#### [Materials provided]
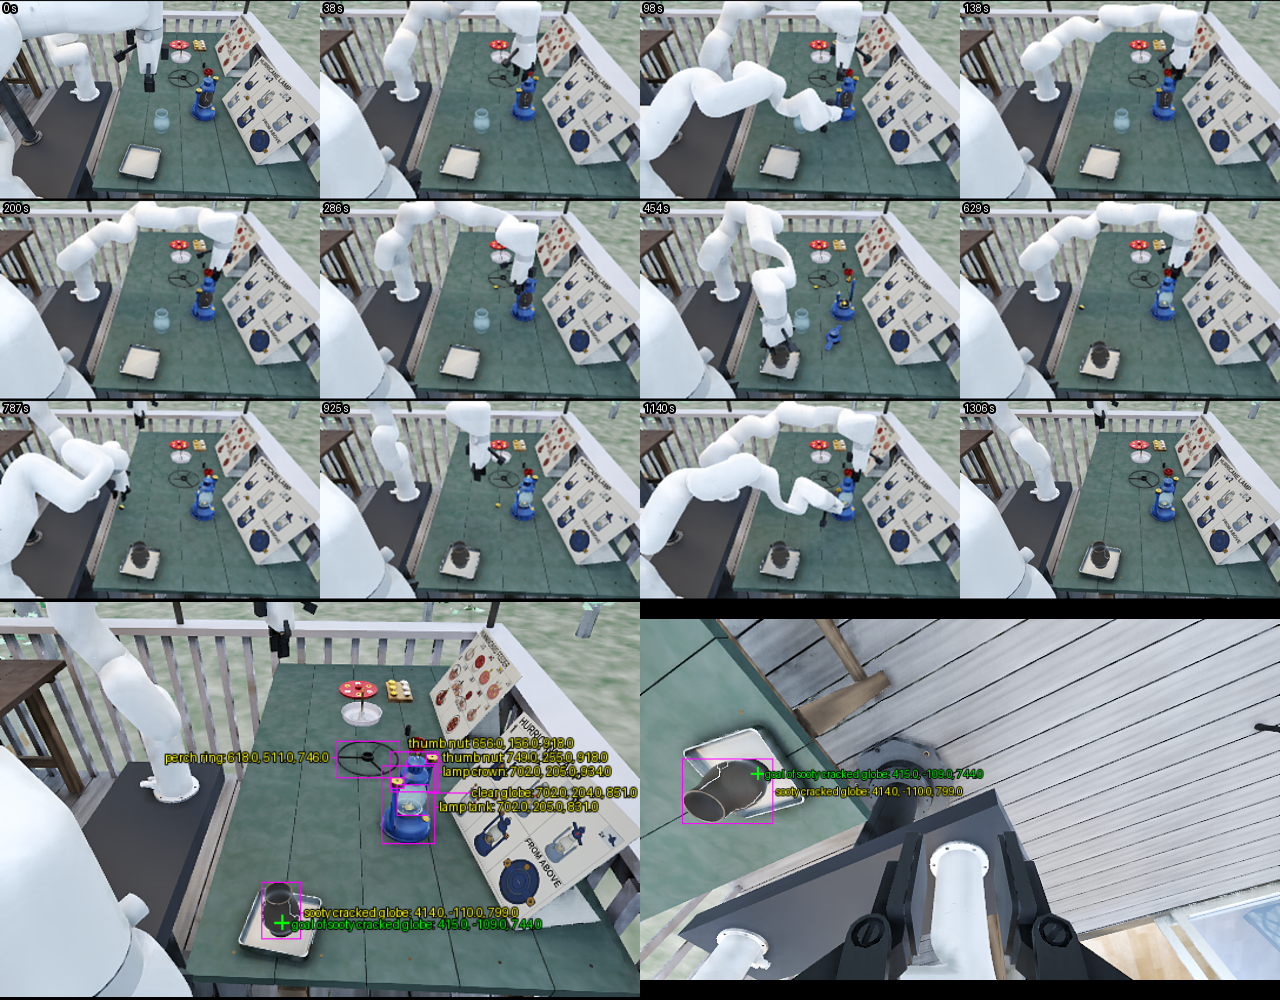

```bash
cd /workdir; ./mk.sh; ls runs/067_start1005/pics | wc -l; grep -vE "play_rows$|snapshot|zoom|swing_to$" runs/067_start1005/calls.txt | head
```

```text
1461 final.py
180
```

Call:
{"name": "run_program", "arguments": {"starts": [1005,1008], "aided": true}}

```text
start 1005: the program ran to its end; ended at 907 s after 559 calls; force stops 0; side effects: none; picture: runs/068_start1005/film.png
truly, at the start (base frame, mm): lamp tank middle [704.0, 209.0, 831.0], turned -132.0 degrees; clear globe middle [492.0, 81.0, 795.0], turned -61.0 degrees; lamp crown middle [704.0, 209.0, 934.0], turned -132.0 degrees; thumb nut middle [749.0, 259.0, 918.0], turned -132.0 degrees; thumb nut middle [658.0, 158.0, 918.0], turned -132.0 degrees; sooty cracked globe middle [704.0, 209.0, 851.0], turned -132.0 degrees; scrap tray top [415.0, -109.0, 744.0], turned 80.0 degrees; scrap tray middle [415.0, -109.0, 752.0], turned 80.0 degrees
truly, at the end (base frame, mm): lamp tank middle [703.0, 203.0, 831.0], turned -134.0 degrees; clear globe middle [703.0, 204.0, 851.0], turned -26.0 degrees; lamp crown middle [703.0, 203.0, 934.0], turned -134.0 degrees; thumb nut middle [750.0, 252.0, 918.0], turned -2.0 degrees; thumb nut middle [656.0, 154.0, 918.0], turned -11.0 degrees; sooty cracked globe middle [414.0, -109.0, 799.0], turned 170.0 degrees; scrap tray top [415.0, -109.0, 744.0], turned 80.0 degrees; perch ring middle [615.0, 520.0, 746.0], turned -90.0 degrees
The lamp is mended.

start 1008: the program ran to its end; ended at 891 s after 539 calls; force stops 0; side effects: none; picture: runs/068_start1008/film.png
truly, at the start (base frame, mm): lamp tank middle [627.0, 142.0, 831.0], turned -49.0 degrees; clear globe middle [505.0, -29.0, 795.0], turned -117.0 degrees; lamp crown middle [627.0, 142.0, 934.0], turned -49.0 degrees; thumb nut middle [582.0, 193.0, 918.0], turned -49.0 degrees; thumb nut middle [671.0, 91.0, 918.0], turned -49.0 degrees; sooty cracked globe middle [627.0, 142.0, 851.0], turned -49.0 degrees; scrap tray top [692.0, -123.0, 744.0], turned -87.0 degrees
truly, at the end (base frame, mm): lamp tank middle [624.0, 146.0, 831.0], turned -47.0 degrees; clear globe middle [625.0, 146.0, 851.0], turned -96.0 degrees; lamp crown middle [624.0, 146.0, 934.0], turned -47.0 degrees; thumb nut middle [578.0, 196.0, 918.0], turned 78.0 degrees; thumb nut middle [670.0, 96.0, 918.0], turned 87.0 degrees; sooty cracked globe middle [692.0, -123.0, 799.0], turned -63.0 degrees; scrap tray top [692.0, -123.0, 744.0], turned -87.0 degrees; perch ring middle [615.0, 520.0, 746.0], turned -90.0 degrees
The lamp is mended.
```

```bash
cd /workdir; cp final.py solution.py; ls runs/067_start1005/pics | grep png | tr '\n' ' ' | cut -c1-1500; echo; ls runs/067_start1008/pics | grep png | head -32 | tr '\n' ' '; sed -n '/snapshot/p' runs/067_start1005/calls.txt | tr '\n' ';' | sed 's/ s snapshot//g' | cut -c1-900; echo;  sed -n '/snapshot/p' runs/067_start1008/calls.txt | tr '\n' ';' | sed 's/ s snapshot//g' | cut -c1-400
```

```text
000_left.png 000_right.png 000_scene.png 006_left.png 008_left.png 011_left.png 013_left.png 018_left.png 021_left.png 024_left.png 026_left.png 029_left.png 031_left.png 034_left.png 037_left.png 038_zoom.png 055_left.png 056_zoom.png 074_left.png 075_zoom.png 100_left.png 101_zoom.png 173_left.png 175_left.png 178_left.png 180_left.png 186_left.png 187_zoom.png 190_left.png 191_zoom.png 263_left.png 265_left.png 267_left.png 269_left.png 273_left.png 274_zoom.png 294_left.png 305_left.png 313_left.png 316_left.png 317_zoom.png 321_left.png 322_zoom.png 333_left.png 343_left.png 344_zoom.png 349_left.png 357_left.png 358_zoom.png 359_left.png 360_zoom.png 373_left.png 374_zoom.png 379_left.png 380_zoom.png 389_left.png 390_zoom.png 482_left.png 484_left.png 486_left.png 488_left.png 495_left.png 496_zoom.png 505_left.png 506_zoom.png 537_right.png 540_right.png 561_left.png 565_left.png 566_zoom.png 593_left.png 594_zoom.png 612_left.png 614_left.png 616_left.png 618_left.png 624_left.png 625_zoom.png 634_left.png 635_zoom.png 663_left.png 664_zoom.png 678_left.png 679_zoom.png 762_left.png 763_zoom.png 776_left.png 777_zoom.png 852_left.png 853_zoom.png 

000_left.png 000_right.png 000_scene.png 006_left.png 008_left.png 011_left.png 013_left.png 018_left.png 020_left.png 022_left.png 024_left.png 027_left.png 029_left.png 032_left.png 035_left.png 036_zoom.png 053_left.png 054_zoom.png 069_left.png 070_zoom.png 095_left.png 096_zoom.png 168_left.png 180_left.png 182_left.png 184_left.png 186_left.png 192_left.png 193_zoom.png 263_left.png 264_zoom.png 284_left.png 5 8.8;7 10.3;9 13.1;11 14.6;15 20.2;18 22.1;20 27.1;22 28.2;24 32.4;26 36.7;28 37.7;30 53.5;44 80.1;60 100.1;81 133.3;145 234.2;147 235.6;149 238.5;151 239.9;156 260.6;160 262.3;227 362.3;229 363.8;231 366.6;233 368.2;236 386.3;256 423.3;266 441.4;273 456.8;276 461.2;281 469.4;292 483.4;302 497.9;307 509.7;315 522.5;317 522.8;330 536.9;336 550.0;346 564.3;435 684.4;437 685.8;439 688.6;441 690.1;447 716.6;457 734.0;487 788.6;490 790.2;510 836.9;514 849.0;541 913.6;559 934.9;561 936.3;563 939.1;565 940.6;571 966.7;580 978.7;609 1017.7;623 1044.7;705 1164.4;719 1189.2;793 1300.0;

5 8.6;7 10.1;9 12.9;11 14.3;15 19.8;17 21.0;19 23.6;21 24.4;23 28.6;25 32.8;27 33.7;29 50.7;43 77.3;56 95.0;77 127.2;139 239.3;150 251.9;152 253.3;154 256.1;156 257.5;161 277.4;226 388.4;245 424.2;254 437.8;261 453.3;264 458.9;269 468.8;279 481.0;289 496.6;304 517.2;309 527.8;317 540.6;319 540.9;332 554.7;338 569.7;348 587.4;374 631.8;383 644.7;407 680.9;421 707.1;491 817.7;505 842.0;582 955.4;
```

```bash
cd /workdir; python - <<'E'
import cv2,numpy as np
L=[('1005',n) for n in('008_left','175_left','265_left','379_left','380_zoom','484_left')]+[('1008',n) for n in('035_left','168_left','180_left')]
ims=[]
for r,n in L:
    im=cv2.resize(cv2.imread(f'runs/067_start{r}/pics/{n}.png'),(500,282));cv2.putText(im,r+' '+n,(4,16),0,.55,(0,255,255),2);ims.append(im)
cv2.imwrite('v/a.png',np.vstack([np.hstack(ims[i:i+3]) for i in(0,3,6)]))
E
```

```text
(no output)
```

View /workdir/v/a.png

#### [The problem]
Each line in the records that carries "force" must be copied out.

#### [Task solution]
start 1005: the program ran to its end; ended at 907 s after 559 calls; force stops 0; side effects: none; picture: runs/068_start1005/film.png
start 1008: the program ran to its end; ended at 891 s after 539 calls; force stops 0; side effects: none; picture: runs/068_start1008/film.png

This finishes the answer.